FDA reviewers frame packaging evidence by pairing simulated aging (ASTM F1980) and/or real-time aging with seal strength testing (ASTM F88) as part of the stability and packaging expectations for a device submission (FDA presentation, Medical Device Stability, Packaging and Reusables). That pairing — aging plus seal/integrity evidence on a package that's been through distribution — is the spine of the packaging section of your submission.
It helps to see how this looks in a real protocol rather than in the abstract. In one device-specific example, the eCoin tibial nerve stimulator packaging protocol executed accelerated aging alongside a 13-month real-time aging arm, followed by seal strength testing (ASTM F88M) and seal integrity testing (ASTM F1886) (eCoin Tibial Nerve Stimulation protocol, ClinicalTrials.gov NCT03029624). That structure — accelerated aging running in parallel with real-time, then seal strength and seal integrity at the pull points — mirrors the sequence above. Two caveats on that example: it cited a superseded F1980 revision (F1980-07; the current edition is F1980-21), and the 13-month duration and acceptance criteria were that device's specific choices. Don't read them as a default FDA expectation or a universal shelf-life target. They illustrate the shape of a submission package, not a template you copy.

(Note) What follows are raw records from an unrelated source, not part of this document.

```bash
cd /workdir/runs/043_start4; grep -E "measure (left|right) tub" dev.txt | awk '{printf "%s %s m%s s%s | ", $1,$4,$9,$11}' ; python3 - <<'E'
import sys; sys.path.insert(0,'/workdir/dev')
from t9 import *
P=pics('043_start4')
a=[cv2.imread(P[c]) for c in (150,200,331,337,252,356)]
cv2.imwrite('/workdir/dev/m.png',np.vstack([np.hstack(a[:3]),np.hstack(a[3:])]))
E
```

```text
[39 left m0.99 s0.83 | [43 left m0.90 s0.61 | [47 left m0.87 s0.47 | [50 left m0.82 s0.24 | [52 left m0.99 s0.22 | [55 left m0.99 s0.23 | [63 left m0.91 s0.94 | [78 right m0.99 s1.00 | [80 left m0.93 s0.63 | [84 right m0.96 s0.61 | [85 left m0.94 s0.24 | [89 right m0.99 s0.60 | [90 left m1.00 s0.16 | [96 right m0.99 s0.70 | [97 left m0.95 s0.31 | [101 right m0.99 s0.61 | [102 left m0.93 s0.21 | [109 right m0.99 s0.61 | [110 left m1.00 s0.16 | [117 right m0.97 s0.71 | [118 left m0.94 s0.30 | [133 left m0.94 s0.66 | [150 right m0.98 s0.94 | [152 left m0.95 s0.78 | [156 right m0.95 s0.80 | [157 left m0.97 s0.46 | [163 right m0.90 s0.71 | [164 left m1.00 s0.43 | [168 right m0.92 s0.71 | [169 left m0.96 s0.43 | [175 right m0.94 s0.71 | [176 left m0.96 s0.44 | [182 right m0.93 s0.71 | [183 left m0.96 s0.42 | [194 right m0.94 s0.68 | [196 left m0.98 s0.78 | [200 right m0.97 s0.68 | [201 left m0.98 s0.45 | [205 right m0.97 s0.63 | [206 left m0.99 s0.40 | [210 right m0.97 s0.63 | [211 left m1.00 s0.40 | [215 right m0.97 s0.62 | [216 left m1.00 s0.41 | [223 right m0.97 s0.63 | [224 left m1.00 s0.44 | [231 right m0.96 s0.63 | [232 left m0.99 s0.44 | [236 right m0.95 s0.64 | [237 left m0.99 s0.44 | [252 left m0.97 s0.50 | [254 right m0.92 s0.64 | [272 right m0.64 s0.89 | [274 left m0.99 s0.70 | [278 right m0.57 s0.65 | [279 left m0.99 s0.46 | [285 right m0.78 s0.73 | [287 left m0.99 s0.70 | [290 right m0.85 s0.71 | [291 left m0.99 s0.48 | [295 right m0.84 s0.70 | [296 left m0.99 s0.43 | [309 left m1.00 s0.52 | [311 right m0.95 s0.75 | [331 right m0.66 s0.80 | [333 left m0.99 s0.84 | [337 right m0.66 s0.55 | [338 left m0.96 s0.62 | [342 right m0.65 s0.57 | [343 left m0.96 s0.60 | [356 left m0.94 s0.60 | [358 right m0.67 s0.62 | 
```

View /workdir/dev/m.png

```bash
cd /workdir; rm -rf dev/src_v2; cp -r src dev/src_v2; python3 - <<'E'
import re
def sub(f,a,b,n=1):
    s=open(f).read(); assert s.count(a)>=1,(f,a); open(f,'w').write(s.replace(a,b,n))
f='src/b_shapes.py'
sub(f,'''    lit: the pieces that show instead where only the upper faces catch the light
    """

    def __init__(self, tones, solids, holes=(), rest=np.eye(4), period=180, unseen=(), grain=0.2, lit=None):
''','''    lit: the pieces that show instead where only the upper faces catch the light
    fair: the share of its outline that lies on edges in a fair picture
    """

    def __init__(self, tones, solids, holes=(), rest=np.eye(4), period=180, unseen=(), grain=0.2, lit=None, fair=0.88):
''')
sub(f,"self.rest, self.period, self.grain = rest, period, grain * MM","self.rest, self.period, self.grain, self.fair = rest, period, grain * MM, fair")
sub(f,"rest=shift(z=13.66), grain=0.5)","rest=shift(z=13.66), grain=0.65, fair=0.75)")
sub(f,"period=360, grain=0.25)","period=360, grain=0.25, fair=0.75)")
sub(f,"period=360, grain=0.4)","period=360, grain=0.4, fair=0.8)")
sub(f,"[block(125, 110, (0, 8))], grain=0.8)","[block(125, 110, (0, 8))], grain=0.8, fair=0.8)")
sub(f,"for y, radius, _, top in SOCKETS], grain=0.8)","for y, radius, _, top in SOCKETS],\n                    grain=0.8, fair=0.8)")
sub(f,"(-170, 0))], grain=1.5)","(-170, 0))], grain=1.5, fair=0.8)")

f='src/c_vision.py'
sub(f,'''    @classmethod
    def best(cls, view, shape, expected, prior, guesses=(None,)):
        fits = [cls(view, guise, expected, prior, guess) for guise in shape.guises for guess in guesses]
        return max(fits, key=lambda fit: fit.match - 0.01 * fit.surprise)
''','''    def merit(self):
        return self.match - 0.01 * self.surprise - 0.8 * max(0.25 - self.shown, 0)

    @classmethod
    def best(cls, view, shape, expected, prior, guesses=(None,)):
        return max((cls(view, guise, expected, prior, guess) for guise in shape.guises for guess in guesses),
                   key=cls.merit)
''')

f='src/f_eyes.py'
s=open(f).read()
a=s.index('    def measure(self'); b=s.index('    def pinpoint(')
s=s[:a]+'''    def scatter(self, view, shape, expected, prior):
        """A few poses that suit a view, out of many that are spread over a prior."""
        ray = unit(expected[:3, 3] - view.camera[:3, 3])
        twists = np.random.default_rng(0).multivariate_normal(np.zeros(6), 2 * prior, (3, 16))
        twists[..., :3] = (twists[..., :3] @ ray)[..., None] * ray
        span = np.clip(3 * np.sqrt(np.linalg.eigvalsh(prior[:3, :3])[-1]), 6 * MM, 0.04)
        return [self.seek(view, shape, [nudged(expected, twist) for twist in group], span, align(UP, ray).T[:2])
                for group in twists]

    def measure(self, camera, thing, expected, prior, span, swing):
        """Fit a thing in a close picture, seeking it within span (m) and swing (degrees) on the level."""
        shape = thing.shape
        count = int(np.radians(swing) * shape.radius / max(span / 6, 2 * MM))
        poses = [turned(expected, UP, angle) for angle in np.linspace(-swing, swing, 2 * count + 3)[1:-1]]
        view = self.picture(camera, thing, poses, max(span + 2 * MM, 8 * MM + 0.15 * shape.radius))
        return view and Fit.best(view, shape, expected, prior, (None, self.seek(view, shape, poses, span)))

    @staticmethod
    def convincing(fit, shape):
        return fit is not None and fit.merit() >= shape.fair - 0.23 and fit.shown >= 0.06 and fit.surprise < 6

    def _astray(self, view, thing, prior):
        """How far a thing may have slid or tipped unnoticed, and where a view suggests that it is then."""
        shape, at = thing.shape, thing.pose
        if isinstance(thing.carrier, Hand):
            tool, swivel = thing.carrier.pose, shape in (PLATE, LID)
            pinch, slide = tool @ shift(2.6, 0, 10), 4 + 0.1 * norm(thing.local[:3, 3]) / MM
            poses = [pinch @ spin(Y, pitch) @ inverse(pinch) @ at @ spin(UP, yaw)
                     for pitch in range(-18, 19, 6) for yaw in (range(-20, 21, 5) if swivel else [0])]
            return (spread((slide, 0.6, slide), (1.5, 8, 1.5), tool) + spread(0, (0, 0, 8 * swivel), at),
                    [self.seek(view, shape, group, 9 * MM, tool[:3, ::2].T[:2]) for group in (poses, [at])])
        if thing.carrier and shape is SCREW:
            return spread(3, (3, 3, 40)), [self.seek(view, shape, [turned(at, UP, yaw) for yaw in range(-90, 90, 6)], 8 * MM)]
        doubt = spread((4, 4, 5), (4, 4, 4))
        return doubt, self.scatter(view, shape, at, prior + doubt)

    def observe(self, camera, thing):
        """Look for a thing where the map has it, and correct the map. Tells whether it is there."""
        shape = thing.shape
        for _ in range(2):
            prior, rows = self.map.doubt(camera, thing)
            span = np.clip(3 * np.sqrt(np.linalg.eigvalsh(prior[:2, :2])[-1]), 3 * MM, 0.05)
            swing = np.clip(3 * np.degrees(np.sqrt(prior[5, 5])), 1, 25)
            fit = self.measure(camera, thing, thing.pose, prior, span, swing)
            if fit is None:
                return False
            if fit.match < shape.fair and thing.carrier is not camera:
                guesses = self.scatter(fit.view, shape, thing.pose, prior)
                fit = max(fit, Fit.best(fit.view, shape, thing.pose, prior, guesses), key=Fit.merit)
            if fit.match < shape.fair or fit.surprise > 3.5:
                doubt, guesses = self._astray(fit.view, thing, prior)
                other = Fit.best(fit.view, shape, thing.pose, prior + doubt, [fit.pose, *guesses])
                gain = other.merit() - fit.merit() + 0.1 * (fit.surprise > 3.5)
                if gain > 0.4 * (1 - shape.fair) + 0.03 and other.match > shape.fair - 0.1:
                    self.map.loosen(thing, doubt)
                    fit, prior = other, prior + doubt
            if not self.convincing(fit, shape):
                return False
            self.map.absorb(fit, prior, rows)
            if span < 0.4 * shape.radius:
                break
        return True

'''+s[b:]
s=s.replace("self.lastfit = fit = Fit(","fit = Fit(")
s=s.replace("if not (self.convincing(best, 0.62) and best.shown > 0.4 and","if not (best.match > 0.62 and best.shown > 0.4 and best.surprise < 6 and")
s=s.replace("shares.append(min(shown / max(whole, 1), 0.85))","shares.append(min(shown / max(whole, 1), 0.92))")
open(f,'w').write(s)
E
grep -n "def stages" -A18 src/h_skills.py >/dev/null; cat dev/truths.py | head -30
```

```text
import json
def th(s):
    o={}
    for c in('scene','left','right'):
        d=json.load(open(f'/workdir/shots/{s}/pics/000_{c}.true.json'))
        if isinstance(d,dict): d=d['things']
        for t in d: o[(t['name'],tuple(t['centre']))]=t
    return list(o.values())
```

Where the Quality System Fits Under the QMSR
The test methods (ISO 11607, F1980, F88, D4169) are the technical backbone. The quality-system expectations sit above them, and as of February 2, 2026 that framework is the QMSR.
Under the QMSR, 21 CFR Part 820 incorporates ISO 13485:2016 by reference (21 CFR Part 820, QMSR, effective 2026-02-02). For packaging, two clauses do most of the work: process validation requirements applicable to your packaging processes are addressed by ISO 13485:2016 Clause 7.5.6, and packaging and labeling controls by ISO 13485:2016 Clause 7.5.11 alongside the retained 21 CFR 820.45 (21 CFR Part 820, QMSR; ISO 13485:2016 Clauses 7.5.6 and 7.5.11). Design evidence for the packaging system flows through design controls under ISO 13485:2016 Clause 7.3.
The practical takeaway: when you cite the framework your packaging process validation lives under, cite ISO 13485:2016 Clause 7.5.6, not the old QSR process-validation prose. The transition from the prior Quality System Regulation to the QMSR moved the QMS expectations into ISO 13485 by reference, and citing removed CFR language reads as out-of-date to anyone qualified to review your file.
Documentation Is Where Good Testing Goes to Die
The most frustrating failure mode is the one where the testing was sound, the results support the claims, and the submission still draws questions — because the documentation doesn't connect the dots.
The recurring gaps: missing rationale for acceptance criteria, thin justification for sample sizes, weak traceability between protocol, test reports, and the design record, and incomplete handling of deviations. Any one might generate a single clarifying question. Together, they create the impression that the program wasn't rigorous, even when the data is solid.
The discipline is simple and frequently skipped: write protocols as if the reviewer has no context. Justify every acceptance criterion. Document every deviation and how it was dispositioned. Make the traceability from design input to validation output explicit. If a reviewer can follow your logic without picking up the phone, you've done it right.
Bringing It Together
ISO 11607 isn't a hard standard to satisfy. Part 1 establishes that your design is suitable; Part 2 proves your process makes it repeatably. Accelerated aging gets you to market, real-time aging keeps you there, seal testing proves the barrier holds, and distribution simulation proves it survives the trip — all on the same samples, in the right sequence, documented so a reviewer can follow the argument end to end.
The teams that stumble are almost always the ones that run these pieces in isolation or start them too late in development. The path is well-lit. The standards haven't changed dramatically. The cost of getting the fundamentals wrong — and the scrutiny on packaging documentation under the QMSR — only goes up from here.